Yes you do, and very nicely too, but the web site does not come across as being ‘about’ those principles or ideas, but ‘about’ Sheldrake; it’s Sheldrake self-promotion – sorry but that is the impression, and maybe that is a necessary evil. Part of the problem may be that the basic principles you’ve come up with don’t have a convenient name or ‘handle’, unlike Einstein’s ‘relativity’, for example. In my first flush of enthusiasm for your ideas I called the ideas ‘pattern’, and wrote a whole load of my own stuff around that. A few days ago I thought of a simple term you could adopt that is more specific than ‘pattern’; how about ‘habitude’?: ‘1 a mental or bodily disposition. 2 a custom or tendency.’ Spot on, don’t you think? You refer to habit and habituation in TPotP, but I think ‘habitude’ is more suitable as a handle for your ideas.
>What I could do is modify the introductory essay and if you’d like to make some suggestions about that, please do. But I can’t make it much longer otherwise people simply won’t read it. Most people don’t read it even now!

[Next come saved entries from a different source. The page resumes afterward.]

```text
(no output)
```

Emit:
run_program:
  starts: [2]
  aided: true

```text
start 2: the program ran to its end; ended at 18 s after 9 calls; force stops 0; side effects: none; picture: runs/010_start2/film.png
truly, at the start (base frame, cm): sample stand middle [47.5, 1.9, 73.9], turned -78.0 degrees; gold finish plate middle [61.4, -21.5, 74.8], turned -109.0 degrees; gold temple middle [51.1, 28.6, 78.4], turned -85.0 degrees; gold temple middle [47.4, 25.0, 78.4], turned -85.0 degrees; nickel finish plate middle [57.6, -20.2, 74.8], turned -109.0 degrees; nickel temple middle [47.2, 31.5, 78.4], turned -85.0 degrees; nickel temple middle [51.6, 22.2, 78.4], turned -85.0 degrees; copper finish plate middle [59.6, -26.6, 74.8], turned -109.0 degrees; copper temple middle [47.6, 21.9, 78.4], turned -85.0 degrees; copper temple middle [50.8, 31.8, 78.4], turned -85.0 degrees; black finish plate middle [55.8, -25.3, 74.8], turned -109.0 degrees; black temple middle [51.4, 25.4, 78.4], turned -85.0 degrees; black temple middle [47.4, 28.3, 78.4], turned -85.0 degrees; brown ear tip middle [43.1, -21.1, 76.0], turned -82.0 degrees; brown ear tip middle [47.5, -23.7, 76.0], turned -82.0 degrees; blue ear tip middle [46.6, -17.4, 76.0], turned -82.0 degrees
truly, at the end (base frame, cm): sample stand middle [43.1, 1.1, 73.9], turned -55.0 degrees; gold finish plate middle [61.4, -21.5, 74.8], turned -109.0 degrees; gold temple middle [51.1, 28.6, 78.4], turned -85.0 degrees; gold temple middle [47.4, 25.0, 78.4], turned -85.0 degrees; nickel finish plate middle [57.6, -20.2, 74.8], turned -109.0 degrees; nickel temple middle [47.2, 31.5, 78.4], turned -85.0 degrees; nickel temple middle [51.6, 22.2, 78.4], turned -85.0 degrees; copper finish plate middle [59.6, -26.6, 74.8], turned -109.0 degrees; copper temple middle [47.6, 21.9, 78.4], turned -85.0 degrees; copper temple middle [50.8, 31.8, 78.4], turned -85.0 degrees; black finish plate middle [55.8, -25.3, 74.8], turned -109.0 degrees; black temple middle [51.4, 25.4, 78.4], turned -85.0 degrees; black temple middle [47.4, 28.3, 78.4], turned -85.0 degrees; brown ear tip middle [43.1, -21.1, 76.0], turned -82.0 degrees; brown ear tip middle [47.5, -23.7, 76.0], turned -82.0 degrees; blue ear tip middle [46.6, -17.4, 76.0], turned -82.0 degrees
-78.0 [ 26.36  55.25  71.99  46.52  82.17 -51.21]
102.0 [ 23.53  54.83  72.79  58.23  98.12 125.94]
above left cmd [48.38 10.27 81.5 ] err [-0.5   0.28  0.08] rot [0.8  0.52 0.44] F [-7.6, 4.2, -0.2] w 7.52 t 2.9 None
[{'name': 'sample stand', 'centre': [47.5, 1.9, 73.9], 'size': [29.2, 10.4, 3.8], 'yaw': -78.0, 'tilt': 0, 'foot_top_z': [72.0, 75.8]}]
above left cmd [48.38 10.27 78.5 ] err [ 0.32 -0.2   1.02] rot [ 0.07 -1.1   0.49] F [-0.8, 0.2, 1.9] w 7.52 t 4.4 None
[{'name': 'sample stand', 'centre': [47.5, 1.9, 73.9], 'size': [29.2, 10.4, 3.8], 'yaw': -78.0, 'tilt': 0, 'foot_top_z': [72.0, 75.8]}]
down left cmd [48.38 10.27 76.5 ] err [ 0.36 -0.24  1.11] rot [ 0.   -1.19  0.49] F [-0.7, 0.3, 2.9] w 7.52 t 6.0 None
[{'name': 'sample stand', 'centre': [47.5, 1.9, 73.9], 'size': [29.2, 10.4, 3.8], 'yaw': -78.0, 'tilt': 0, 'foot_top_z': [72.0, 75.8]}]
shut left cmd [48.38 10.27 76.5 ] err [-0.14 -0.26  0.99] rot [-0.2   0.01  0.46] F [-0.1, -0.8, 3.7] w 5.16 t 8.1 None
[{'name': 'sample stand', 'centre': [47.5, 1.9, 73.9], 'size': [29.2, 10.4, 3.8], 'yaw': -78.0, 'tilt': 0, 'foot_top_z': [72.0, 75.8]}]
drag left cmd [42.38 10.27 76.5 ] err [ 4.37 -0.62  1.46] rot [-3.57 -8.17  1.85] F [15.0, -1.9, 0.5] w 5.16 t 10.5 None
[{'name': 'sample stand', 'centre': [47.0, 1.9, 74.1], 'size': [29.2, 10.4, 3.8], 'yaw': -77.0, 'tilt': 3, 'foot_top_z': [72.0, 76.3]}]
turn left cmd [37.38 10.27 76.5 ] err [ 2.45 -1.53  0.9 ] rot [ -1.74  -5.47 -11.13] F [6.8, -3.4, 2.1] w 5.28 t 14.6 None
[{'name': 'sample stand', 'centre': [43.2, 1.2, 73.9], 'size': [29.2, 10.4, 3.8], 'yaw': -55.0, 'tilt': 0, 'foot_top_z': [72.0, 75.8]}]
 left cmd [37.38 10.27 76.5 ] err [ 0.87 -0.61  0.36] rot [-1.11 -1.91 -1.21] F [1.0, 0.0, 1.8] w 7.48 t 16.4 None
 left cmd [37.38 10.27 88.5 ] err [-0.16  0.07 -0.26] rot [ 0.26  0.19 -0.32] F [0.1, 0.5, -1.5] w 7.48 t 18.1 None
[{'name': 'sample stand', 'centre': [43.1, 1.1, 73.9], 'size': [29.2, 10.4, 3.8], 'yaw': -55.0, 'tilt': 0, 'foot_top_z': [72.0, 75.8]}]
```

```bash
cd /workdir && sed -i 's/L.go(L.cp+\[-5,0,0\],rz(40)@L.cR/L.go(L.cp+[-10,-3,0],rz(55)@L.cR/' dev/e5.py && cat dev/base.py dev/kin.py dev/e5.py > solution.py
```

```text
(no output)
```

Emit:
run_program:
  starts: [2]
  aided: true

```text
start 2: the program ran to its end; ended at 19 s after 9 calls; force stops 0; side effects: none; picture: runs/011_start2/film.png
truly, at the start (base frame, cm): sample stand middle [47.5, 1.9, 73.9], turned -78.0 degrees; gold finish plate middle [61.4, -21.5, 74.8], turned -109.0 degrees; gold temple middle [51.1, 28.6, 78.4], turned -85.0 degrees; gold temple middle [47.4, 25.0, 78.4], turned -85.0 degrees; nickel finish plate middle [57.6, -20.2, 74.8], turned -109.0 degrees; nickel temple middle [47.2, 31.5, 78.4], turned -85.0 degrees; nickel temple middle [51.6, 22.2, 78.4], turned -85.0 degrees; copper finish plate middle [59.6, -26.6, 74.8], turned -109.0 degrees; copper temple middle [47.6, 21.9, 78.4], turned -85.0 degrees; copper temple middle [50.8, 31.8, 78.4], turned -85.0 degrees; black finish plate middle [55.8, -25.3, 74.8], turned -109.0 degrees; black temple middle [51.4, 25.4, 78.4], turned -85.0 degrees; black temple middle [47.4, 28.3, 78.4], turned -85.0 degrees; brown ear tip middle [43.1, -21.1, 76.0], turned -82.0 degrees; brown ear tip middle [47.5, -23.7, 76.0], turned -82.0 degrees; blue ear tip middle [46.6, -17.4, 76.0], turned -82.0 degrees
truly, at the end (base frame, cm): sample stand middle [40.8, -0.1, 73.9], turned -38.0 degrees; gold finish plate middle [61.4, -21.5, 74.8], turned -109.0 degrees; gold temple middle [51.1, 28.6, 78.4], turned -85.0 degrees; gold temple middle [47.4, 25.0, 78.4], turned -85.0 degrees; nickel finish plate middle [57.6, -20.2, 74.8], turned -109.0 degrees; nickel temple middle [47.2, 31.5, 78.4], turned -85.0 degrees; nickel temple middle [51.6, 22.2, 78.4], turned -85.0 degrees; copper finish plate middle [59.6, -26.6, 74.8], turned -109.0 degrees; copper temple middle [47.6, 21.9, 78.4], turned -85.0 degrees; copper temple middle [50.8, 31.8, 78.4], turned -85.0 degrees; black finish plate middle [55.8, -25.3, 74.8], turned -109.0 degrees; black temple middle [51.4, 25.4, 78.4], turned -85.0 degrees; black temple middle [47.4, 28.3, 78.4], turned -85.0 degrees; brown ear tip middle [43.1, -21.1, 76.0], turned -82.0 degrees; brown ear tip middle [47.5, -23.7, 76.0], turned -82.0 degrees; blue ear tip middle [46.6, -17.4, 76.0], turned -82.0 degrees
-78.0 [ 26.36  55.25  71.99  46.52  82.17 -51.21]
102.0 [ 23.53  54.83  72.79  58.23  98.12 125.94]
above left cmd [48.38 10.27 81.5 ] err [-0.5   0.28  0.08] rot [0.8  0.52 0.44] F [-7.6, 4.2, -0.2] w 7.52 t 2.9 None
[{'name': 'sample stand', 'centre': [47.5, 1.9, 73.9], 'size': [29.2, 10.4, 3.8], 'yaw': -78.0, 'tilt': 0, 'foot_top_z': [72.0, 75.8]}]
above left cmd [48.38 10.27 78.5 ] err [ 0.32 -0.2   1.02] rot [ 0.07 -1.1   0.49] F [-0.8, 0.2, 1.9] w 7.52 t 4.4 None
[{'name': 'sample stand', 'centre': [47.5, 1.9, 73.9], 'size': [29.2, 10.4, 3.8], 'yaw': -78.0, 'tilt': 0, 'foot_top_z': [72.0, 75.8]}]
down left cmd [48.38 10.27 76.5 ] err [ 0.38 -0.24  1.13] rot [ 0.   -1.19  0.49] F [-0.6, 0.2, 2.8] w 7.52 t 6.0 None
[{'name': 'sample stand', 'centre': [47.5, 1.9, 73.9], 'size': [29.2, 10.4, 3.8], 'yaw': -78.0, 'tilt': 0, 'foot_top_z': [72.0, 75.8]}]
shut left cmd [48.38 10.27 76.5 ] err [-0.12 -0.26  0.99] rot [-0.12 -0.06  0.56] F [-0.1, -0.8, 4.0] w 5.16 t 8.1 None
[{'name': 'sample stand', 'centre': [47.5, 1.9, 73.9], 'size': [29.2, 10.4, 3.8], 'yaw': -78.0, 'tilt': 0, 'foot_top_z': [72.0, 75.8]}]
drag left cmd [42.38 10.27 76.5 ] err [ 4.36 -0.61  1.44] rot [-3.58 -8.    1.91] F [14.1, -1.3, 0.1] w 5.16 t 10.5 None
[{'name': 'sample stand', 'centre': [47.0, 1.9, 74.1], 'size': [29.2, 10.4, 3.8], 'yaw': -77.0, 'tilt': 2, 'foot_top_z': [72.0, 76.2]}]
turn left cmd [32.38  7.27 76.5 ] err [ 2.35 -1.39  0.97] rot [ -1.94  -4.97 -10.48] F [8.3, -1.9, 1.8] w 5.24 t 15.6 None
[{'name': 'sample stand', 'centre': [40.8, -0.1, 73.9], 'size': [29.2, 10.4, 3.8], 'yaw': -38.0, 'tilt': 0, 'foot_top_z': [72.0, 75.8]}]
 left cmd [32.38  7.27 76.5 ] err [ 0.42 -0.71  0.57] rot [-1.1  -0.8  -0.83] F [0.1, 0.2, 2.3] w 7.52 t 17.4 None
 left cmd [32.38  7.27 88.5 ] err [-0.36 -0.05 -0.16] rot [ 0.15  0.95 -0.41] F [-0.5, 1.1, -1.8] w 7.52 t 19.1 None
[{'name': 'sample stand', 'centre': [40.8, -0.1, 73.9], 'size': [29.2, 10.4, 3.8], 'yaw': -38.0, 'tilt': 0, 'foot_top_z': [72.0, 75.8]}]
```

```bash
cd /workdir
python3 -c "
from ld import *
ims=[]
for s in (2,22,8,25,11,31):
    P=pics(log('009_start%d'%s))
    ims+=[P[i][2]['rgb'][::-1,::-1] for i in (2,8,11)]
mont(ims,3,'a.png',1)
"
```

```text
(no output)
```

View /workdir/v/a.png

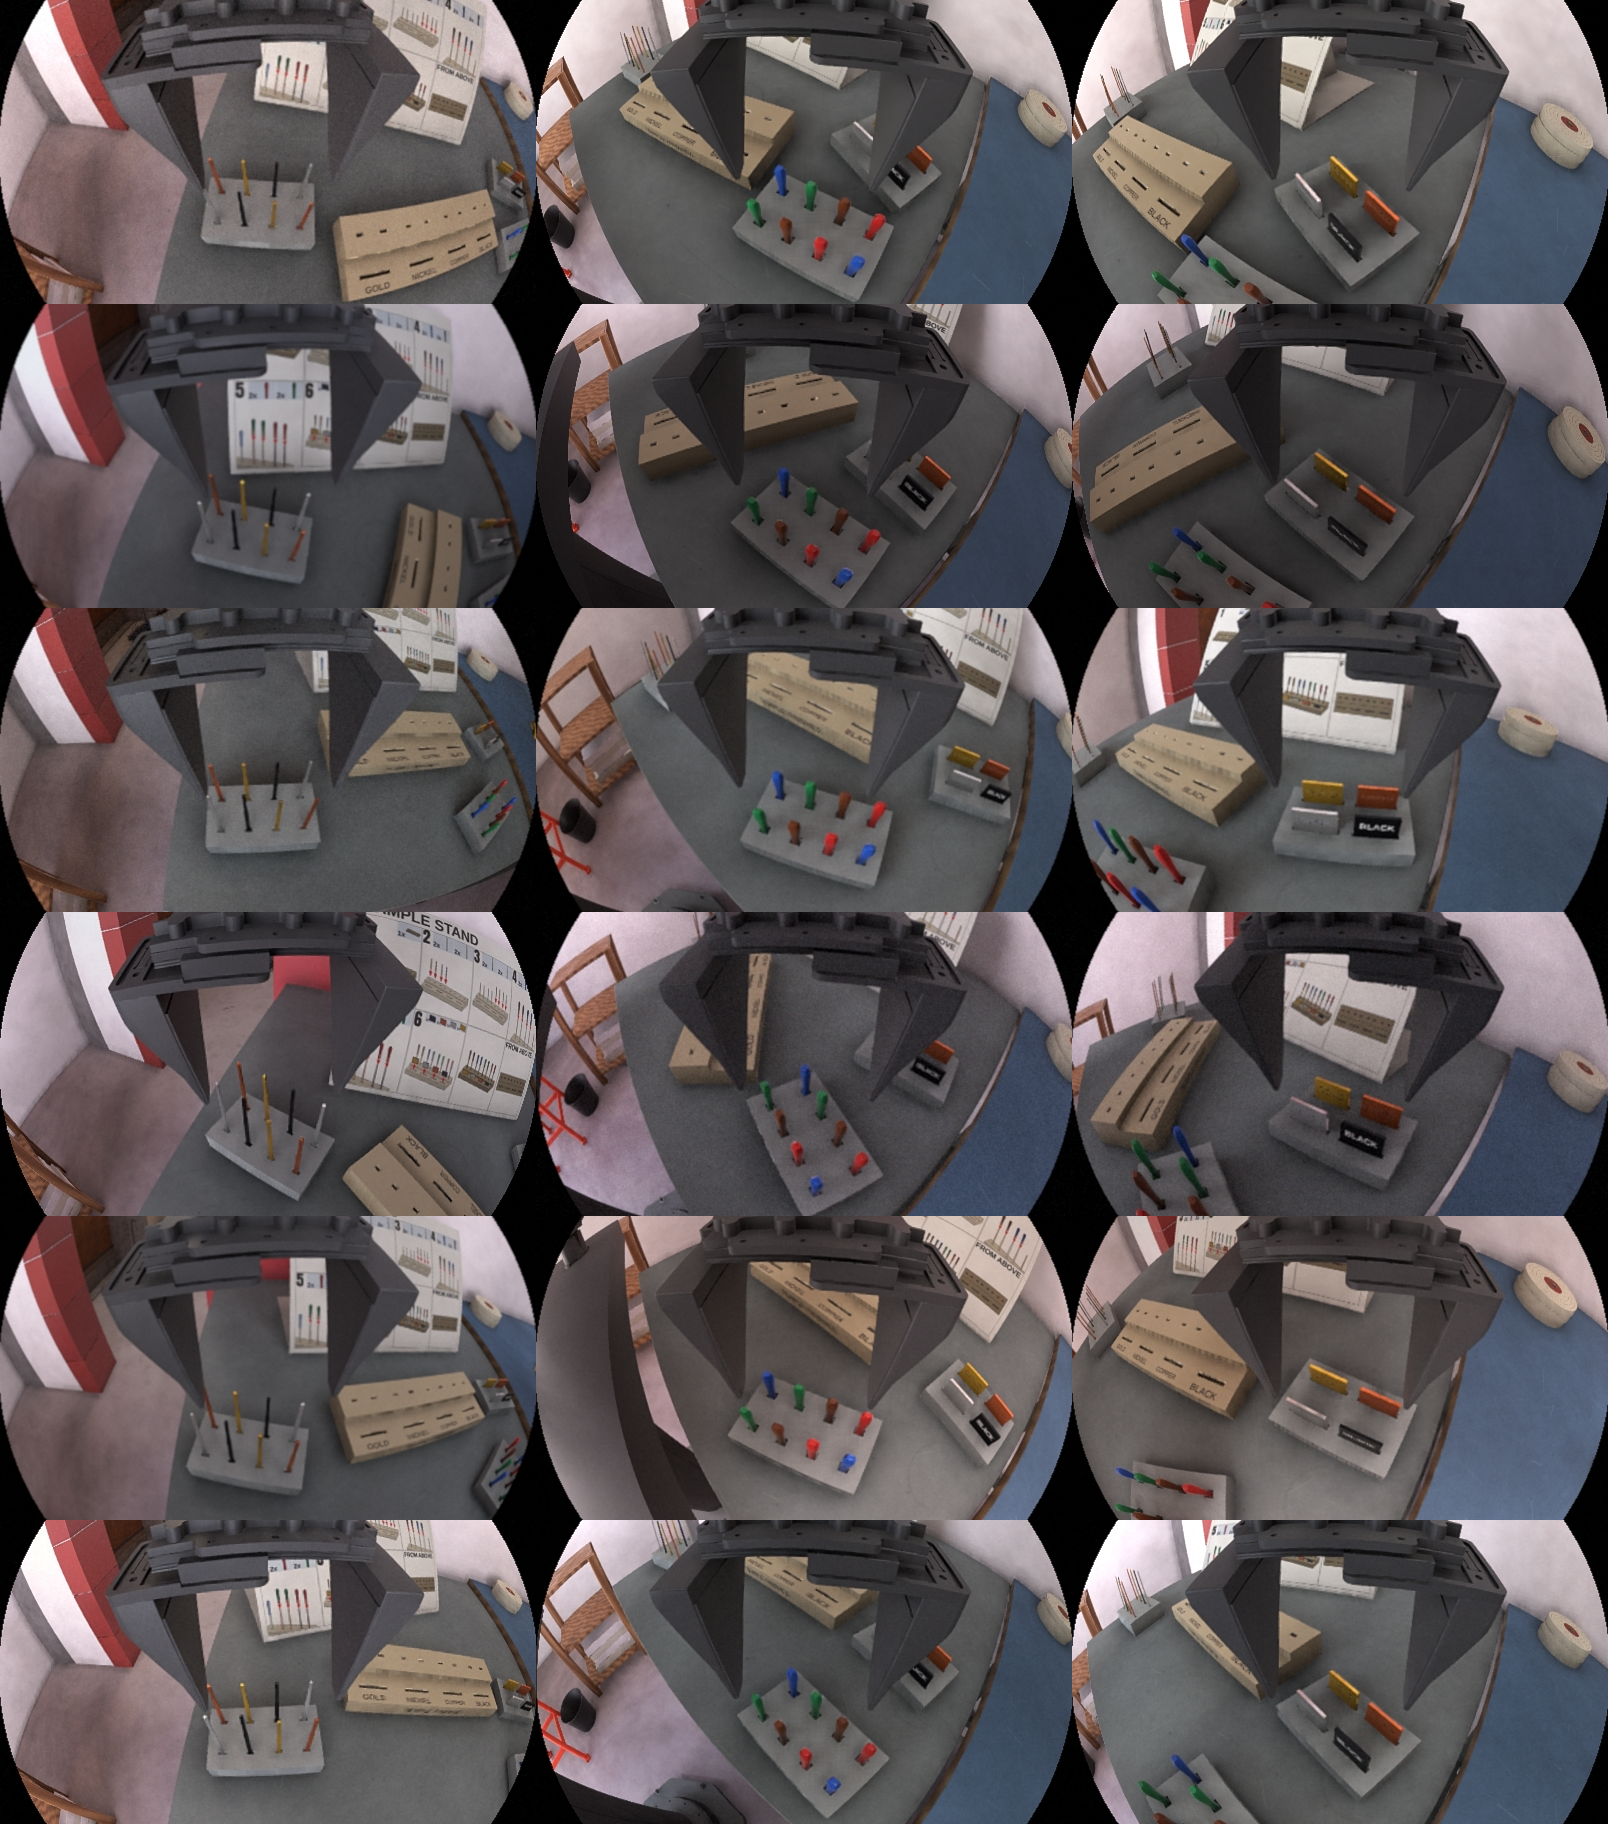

People don’t read it because it is easily overlooked, and it doesn’t seem to be the focus of the site. Also you don’t invite people to participate except by signing up to your experiments. I’m not an expert in how to make a site interactive, but blogs, links, invitation to comment with prompt publication of what people say is what’s needed, imv.
>Best wishes >Rupert
Must tell you about last Saturday. I went up to London from Exeter on a coach to the demo organised by Stop the War (Bring Troops Home) and CND (No Trident Replacement) and got talking to a group of students from Exeter University. One of them had a copy of Dawkins’ book and they were discussing it. When he put it down I asked to have a look at it – I’ve not read it; I find Dawkins annoying. But I came across the bit I just mentioned to you: ‘If God is all the laws of science, then I believe in God.’ (p.18, I think) So I said to the student that I think Dawkins is less of an atheist than I am, because I don’t ‘believe in’ these ‘Laws’ that are merely human conceptions – where are they other than in human minds and books? Nowhere, so they can’t ‘govern’ the universe. There was a buzz of discussion about that. Then I talked about your ideas – as I do, whenever I get the chance! And again as usual, I made excuses for your seemingly silly experiments, saying you do them to get back in with your peers in academia. And one of the students said of the telepathy experiments, ‘Good for him! Many people are suspicious of science anyway.’ That is very revealing I think. There is a paradox at the heart of your project. The experiments you do are appealing because people don’t like or trust science, and yet you do them to rejoin science, to prove yourself a proper scientist.
All best, Chris 070215
As you pointed out to me recently, you announce yourself on your web site as: ‘Rupert Sheldrake, one of the world’s most innovative biologists has revolutionised scientific thinking with his vision of a living, developing universe with its own inherent memory.’ I wish!!!
I have often told you that in my view you fail to do your insights and ideas justice, in particular by doing experiments to challenge orthodox science but not promoting your alternative, your full Hypothesis of Formative Causation (HFC), and pointing out just how innovative and revolutionary, and powerful, that hypothesis is. (Of course, you say in your books that the ideas are not wholly new…)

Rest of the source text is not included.